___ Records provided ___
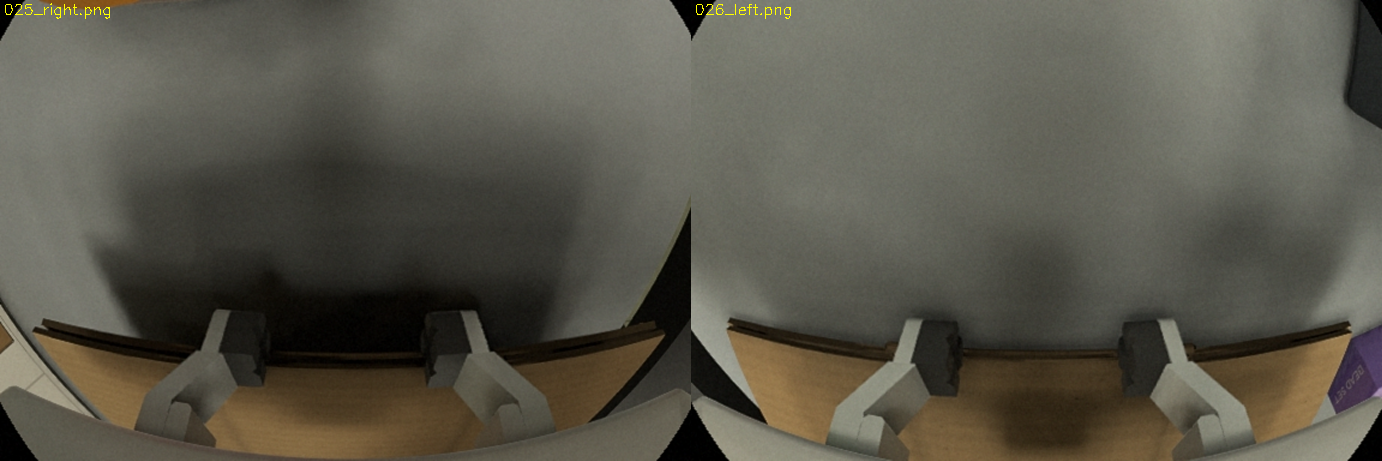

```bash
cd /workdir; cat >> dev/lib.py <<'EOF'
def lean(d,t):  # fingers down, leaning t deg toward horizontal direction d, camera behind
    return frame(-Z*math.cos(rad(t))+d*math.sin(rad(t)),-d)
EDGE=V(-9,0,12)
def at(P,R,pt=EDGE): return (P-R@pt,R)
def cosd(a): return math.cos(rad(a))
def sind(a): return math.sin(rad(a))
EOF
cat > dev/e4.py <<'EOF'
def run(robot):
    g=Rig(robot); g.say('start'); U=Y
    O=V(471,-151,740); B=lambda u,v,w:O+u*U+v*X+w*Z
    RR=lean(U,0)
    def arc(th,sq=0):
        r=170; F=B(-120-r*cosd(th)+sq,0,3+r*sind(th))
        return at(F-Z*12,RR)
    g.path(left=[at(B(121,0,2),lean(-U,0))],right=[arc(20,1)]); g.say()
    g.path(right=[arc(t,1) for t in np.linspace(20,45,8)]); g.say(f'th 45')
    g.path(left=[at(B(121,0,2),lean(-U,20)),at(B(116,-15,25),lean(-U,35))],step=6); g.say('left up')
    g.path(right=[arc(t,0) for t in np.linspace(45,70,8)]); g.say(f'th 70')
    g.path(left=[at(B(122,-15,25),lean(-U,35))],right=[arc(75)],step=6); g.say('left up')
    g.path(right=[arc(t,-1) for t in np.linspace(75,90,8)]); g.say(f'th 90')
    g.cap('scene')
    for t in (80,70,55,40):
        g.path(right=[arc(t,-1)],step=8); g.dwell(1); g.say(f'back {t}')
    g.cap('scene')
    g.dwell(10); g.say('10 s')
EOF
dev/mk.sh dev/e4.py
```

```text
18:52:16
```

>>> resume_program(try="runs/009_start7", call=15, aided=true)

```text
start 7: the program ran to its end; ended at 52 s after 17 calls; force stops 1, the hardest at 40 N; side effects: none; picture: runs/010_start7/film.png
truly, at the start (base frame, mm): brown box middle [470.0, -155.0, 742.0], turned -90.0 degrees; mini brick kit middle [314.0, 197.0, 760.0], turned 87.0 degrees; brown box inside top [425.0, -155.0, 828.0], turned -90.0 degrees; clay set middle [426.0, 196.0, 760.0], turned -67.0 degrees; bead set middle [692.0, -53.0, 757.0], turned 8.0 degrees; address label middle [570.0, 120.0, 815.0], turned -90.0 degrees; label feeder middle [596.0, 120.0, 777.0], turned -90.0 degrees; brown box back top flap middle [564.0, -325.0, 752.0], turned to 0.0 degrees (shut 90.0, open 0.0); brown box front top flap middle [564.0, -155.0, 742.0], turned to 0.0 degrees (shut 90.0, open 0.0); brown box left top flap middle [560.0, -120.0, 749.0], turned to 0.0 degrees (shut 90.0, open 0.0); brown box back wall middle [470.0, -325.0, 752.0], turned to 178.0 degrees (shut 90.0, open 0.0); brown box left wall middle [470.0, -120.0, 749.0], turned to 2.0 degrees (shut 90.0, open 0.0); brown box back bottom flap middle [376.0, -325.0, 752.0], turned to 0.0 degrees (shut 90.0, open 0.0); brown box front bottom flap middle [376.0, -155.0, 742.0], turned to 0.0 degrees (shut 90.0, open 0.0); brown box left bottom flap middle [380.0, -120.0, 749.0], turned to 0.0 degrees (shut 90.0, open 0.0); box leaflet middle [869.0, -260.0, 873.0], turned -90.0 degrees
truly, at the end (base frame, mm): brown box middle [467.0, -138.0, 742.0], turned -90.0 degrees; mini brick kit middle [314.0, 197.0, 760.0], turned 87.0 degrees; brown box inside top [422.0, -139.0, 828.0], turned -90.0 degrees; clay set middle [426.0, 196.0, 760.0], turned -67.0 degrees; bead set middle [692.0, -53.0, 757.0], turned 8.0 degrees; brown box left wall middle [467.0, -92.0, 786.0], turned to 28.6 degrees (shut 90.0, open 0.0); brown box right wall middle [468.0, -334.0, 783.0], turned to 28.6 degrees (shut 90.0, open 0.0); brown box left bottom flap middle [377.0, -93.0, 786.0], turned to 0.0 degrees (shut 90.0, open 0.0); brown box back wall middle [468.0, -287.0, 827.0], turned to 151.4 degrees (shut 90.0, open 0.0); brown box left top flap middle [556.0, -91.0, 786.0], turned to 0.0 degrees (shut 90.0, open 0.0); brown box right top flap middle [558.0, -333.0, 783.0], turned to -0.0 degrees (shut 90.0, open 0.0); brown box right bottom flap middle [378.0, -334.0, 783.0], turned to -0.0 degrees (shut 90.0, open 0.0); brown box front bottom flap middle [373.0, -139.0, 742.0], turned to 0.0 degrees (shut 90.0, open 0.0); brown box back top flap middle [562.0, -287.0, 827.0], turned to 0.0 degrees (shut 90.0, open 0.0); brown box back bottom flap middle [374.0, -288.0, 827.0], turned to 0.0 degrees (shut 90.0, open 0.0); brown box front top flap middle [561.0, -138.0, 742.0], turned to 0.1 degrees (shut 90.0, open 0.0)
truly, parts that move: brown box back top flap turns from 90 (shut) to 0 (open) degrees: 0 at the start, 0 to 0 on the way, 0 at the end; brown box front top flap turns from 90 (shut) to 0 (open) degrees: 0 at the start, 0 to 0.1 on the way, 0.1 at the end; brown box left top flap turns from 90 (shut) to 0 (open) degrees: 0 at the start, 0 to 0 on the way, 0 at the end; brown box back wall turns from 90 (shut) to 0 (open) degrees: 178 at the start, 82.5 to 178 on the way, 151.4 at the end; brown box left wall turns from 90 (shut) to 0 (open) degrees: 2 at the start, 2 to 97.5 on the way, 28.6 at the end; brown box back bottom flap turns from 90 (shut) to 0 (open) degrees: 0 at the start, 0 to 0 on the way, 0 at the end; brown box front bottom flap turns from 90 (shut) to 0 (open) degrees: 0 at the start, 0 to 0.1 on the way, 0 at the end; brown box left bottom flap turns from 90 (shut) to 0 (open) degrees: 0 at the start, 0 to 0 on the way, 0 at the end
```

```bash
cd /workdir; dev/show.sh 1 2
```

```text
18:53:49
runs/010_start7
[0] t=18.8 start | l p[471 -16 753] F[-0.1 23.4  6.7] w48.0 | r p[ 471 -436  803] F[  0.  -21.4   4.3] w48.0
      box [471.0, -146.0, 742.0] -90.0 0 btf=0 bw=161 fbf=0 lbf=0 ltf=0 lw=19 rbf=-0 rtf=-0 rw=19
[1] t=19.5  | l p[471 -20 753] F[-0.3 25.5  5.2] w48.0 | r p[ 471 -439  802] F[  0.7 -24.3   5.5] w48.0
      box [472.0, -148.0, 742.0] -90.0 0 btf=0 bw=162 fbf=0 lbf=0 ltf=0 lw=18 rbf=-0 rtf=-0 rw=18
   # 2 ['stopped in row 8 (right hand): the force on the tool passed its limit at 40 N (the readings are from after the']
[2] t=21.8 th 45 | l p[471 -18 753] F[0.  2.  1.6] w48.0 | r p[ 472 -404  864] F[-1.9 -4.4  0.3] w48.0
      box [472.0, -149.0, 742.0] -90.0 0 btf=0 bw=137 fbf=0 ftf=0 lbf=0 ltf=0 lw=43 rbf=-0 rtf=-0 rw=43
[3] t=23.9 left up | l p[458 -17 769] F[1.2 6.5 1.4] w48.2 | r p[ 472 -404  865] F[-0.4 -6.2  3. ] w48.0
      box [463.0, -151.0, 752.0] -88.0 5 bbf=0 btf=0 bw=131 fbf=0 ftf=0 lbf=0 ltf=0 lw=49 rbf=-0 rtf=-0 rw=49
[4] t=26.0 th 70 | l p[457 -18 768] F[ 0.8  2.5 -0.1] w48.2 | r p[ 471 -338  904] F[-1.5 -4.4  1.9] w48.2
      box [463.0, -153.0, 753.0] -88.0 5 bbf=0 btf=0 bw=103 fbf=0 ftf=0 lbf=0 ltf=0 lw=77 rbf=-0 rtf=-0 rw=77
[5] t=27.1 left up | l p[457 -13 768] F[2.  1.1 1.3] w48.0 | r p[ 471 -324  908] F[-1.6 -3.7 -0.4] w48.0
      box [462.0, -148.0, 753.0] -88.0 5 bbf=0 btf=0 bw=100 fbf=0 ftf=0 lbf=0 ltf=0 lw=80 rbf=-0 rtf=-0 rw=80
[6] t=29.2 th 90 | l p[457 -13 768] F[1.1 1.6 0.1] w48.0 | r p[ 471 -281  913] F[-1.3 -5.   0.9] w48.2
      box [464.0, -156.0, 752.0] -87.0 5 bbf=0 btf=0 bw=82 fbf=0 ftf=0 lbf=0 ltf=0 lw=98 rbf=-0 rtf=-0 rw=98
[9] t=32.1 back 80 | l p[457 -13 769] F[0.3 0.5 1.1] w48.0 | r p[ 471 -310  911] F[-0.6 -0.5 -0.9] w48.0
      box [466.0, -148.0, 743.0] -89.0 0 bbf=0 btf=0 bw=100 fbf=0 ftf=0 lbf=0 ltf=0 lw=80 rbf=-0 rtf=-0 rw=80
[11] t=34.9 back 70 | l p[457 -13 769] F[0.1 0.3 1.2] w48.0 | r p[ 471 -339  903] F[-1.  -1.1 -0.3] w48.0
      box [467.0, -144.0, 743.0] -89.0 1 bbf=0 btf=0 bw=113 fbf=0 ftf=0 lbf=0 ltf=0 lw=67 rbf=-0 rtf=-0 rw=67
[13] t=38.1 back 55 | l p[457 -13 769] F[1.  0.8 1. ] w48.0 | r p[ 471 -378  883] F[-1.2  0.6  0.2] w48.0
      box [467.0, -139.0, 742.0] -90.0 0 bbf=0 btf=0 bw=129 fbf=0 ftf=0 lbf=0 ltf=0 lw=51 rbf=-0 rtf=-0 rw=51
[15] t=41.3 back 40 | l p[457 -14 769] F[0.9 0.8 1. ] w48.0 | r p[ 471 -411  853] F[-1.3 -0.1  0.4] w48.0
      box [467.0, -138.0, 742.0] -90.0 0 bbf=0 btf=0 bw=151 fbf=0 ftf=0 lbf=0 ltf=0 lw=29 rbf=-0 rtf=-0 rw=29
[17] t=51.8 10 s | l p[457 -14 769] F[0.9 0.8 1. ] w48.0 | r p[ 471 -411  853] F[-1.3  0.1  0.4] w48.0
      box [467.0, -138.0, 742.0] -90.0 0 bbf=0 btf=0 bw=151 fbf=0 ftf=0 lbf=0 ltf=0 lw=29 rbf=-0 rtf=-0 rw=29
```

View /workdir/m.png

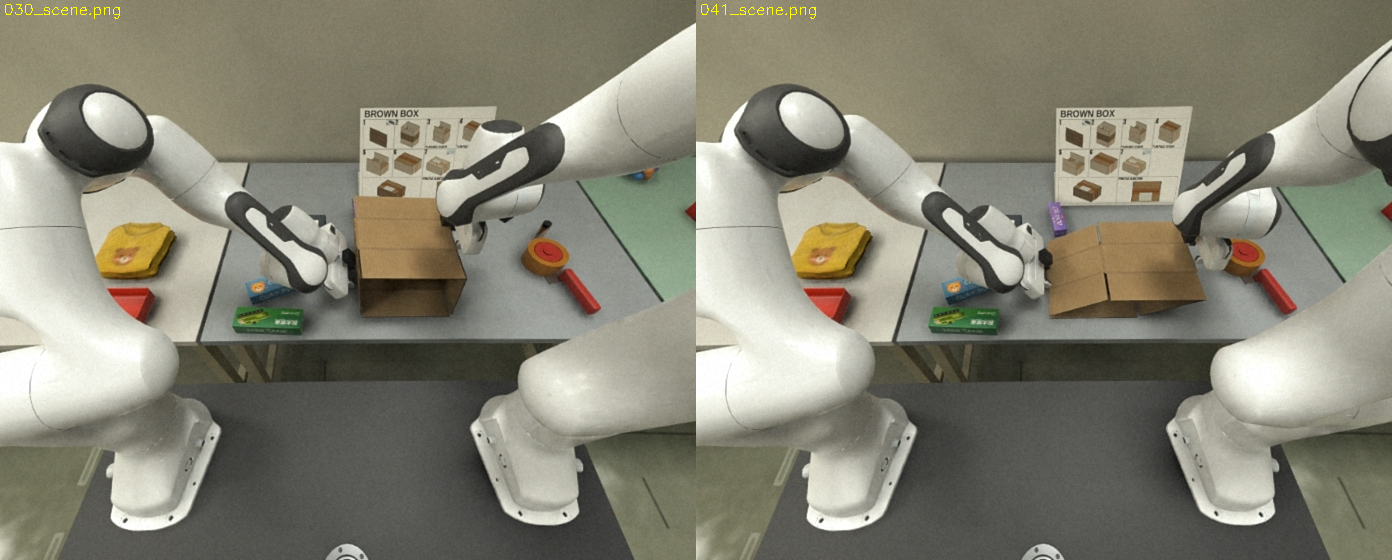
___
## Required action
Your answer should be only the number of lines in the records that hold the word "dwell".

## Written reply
2